He "thinks" he has that authority.  Just saying it does not make it so.  He cannot restrict any business legally operating in Florida from applying reasonable and non-discriminatory (legally defined discrimination) restrictions on access.  Businesses do it all the time, as evidenced by the many, many businesses here in Florida that require and enforce masks and social distancing, to name just a few.  There may well be challenges to vaccine access being discriminatory, but achieving "protected class" status is going to be a tough (and likely unsuccessful) road.  Lastly, ports are controlled at local, state and federal levels.  It is very murky indeed.  But cruises are international travel, and simply based on that he has no authority.

I liked your statement that you believe requiring a vaccine would not be considered non-discriminatory?

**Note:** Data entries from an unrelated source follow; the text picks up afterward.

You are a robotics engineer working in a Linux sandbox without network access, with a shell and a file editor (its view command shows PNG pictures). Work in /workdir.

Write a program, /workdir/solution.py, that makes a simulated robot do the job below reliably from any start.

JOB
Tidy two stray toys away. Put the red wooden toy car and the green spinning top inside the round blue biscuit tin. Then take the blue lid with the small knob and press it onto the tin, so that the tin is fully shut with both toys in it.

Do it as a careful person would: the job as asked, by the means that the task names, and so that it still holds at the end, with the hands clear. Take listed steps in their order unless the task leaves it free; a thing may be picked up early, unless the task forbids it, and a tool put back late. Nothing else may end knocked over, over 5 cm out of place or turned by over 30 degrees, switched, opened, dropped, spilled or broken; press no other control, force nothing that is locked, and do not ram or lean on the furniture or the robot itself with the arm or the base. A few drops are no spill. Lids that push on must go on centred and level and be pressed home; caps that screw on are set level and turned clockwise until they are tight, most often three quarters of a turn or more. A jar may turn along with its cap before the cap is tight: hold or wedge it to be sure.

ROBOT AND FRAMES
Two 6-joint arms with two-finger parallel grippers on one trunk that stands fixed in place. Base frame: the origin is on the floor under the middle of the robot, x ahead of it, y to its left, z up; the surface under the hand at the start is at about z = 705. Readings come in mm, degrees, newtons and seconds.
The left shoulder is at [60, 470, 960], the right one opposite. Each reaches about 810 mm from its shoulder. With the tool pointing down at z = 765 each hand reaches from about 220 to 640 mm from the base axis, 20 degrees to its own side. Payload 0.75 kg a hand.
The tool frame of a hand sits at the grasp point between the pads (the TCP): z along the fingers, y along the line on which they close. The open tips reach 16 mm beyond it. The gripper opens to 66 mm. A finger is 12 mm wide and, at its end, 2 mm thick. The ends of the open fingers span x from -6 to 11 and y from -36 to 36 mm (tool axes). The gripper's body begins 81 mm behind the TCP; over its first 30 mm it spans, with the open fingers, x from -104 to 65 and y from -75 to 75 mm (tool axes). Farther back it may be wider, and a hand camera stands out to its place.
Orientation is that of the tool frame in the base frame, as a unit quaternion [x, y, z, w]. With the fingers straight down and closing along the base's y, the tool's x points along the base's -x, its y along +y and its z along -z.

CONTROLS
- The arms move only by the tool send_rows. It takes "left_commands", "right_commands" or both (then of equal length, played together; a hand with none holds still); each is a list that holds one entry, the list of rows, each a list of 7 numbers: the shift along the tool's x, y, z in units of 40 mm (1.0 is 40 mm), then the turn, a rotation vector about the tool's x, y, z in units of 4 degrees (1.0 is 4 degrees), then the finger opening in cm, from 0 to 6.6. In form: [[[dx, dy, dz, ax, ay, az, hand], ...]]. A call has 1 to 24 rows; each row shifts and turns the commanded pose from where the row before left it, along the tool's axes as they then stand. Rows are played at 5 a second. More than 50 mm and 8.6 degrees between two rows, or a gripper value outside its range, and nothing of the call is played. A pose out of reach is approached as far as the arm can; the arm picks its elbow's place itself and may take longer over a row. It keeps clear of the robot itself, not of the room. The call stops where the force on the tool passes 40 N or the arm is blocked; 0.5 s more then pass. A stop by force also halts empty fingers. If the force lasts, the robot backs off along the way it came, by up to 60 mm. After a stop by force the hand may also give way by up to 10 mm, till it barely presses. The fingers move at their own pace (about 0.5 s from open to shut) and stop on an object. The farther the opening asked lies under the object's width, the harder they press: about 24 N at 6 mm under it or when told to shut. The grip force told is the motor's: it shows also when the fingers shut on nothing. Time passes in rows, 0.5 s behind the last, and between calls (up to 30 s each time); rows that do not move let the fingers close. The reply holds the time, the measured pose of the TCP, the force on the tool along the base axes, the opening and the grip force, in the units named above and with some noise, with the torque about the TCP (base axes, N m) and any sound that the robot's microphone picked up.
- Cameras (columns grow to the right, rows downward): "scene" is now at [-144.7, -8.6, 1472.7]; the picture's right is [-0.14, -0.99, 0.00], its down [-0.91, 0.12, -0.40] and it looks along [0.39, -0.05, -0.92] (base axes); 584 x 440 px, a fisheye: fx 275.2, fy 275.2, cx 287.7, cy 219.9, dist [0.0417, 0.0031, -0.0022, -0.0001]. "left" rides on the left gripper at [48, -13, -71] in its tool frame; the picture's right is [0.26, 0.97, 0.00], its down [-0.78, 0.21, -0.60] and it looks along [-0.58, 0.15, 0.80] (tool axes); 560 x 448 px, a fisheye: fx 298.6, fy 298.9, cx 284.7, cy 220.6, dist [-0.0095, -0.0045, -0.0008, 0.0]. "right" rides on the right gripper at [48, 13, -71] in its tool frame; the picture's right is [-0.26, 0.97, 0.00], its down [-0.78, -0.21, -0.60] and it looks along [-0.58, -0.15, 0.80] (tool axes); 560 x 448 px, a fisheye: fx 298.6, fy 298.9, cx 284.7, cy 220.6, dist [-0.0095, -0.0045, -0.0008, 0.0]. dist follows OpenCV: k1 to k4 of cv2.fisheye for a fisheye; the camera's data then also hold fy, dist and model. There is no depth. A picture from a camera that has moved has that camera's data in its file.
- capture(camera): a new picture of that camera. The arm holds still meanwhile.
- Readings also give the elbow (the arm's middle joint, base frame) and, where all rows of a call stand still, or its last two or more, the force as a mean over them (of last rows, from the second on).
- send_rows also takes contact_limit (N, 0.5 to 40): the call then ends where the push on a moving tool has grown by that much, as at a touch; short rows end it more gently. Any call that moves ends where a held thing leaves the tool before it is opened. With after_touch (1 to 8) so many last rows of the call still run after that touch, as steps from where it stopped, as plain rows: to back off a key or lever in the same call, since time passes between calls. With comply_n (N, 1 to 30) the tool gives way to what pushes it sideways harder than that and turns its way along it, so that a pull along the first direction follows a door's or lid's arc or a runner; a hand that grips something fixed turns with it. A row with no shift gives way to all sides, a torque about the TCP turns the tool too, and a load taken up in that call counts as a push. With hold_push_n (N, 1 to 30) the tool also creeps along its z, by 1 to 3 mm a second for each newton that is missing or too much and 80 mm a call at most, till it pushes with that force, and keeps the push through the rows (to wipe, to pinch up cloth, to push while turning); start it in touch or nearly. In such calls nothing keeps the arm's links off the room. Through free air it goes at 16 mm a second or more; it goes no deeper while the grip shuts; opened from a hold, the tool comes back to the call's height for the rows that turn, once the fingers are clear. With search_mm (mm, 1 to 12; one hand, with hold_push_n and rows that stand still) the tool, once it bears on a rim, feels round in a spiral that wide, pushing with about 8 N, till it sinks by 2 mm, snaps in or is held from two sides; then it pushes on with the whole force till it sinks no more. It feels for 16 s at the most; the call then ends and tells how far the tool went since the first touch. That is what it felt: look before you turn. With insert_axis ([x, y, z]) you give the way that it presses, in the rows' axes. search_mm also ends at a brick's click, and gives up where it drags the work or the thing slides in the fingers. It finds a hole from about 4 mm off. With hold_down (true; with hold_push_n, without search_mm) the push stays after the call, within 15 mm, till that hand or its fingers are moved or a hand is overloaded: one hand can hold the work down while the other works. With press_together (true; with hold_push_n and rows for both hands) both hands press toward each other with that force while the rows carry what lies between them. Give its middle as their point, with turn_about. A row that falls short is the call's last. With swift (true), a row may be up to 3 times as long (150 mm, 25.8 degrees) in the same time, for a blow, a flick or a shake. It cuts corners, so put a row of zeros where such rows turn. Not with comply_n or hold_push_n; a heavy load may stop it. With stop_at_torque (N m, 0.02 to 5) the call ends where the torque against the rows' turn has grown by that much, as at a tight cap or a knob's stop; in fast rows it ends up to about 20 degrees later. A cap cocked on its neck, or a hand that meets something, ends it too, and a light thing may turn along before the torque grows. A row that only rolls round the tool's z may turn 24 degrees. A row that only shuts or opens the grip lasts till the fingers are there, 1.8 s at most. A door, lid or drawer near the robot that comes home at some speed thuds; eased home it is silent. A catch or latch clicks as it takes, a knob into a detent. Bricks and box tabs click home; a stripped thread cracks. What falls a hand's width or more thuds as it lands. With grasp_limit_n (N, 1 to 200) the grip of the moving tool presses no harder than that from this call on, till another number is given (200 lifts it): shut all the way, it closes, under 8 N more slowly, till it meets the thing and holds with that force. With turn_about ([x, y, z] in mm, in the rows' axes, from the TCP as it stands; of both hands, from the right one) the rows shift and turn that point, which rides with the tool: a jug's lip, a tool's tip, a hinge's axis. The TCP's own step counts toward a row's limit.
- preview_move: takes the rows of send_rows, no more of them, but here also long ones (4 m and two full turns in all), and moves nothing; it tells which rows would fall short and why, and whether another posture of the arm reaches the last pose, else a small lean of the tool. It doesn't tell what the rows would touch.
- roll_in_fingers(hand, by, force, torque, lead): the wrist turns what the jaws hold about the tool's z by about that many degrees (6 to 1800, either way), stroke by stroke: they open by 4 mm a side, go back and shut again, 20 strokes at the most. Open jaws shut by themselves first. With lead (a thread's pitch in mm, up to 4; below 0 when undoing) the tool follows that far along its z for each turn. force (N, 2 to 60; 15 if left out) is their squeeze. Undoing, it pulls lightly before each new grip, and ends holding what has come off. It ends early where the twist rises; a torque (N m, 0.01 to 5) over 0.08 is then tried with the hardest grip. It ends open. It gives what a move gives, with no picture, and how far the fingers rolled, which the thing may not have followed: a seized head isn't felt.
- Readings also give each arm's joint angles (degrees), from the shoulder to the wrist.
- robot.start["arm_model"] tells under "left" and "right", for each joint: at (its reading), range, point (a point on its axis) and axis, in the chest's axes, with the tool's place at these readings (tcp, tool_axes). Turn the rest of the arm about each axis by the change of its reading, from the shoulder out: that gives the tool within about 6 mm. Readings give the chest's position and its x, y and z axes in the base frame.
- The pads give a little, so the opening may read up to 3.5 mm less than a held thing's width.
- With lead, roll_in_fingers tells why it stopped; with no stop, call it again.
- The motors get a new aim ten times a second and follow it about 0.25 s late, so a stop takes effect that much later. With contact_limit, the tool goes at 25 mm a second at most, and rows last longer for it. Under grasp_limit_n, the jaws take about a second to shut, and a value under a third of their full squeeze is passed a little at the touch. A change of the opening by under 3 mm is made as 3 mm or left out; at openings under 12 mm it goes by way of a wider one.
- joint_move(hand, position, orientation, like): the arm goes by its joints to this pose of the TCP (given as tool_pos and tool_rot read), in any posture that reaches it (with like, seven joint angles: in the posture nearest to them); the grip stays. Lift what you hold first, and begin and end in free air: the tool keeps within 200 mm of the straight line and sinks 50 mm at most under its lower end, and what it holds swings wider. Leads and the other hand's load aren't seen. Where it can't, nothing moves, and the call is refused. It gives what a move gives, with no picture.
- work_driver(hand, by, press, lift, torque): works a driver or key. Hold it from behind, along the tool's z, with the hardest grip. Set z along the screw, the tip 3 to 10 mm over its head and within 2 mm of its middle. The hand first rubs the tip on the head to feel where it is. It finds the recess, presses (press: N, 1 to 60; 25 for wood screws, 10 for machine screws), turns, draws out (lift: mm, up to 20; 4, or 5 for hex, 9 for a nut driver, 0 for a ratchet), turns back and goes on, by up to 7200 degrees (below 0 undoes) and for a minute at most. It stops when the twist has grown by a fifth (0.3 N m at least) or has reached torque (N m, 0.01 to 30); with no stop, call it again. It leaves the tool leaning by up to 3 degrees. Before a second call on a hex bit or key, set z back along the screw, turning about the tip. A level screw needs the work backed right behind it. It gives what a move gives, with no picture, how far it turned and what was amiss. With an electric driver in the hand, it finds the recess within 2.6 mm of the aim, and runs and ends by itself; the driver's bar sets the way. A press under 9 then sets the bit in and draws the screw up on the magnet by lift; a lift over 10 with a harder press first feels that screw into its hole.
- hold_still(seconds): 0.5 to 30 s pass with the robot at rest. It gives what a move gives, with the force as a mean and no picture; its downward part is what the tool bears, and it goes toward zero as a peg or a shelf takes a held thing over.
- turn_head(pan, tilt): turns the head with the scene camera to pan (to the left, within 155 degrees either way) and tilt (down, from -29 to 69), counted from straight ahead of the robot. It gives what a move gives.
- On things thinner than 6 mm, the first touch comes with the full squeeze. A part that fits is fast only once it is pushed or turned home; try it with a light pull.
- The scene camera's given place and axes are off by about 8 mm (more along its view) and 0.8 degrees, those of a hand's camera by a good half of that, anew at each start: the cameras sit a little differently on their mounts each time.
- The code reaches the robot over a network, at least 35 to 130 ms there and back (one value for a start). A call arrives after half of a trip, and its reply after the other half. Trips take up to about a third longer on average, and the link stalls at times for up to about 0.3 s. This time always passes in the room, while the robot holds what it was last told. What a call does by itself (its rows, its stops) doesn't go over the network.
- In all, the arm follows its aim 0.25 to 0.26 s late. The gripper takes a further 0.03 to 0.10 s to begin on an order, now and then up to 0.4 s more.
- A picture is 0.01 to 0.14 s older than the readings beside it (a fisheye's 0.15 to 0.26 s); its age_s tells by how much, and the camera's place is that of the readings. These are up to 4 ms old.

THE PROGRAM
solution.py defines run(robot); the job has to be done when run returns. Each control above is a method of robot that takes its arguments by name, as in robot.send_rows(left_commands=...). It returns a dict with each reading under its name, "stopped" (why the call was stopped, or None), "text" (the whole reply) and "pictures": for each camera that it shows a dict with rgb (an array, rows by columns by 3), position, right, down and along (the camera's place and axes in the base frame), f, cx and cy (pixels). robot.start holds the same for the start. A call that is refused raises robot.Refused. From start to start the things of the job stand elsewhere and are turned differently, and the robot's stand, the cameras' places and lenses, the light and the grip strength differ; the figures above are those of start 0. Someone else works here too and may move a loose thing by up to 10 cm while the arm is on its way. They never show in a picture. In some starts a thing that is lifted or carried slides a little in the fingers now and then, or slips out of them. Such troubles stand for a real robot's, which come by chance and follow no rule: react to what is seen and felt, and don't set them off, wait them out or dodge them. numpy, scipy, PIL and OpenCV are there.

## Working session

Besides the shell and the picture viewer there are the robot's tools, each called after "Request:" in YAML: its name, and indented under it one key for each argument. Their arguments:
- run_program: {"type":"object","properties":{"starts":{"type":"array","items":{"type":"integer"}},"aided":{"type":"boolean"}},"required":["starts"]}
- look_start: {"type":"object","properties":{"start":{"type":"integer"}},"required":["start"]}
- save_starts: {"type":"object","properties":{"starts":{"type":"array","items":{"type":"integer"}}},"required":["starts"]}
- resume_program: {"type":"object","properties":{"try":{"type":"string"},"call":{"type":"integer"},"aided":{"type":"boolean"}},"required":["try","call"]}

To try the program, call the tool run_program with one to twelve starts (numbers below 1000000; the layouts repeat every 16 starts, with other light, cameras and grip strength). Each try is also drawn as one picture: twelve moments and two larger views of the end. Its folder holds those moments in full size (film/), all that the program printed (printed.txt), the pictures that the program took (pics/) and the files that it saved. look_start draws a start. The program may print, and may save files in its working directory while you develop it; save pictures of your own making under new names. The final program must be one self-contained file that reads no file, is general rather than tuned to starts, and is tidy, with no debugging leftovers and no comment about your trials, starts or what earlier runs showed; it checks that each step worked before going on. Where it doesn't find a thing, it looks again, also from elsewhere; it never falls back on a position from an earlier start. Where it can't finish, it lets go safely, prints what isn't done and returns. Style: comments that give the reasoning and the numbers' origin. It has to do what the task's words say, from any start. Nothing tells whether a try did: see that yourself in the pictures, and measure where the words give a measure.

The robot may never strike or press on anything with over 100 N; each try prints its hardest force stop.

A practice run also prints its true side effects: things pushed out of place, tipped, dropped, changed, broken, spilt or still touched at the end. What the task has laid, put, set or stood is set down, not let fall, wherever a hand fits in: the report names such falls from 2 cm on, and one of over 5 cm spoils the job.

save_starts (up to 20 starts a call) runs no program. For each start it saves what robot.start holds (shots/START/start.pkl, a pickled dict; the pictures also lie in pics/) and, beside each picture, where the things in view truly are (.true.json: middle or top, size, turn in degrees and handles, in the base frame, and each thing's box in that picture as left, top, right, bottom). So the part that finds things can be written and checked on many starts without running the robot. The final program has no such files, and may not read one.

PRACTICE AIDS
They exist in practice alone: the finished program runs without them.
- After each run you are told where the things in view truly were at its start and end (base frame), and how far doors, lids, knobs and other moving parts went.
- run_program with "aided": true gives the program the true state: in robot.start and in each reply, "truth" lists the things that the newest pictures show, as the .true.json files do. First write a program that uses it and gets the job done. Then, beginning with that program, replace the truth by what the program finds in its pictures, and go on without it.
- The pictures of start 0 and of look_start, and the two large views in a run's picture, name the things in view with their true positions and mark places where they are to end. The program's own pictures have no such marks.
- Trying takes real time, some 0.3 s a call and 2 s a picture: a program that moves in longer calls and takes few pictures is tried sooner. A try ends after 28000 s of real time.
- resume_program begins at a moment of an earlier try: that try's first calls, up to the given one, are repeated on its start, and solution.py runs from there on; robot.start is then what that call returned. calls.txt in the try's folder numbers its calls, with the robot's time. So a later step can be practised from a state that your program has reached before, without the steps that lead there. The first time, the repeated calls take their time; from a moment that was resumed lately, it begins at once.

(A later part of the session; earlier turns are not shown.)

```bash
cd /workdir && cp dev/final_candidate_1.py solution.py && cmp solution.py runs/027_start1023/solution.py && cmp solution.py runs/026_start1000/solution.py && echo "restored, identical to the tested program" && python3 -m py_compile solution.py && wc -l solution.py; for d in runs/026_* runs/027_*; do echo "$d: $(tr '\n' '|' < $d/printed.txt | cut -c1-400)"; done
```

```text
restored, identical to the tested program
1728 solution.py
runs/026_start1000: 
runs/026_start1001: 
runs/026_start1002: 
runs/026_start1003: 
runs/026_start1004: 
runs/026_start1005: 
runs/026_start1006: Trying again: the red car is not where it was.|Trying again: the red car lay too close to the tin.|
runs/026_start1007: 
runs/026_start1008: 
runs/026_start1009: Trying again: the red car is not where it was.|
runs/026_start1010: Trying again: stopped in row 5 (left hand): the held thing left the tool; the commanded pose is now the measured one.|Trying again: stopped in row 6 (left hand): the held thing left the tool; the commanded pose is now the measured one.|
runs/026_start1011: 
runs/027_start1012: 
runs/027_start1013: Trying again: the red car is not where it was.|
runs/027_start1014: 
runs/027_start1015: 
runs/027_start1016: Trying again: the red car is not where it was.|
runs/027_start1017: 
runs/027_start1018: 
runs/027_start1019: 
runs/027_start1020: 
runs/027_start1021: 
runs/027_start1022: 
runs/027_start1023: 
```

Having two classes of people?  In a country, that has never made any law mandatory to the control of your body and what you are required to put in it?  I will also add, That I have been eating in restaurants and going in stores for months in Florida without a mask.   Very few places will turn away your money in Florida.  

 

DeSantis is the Governor of Florida, and he also believes in the rights of the people who placed him in office and they have the right to make their own choices, including the right to vaccinate on a trial drug.  

 

Now, I'm no expert, but I do want to point out that some cruises sail now without a vaccine, including a RCCL ship.  So far, the vaccine requirement was based on the countries they are sailing and homeporting at.  Also, there is a big difference between saying wear a mask....and keep distance over the idea of putting an experiment in your arm.  I did chose to get the vaccine, but that was my choice, not a government's choice.  This is still the USA, and Florida is one of the 50 states that comprise of it.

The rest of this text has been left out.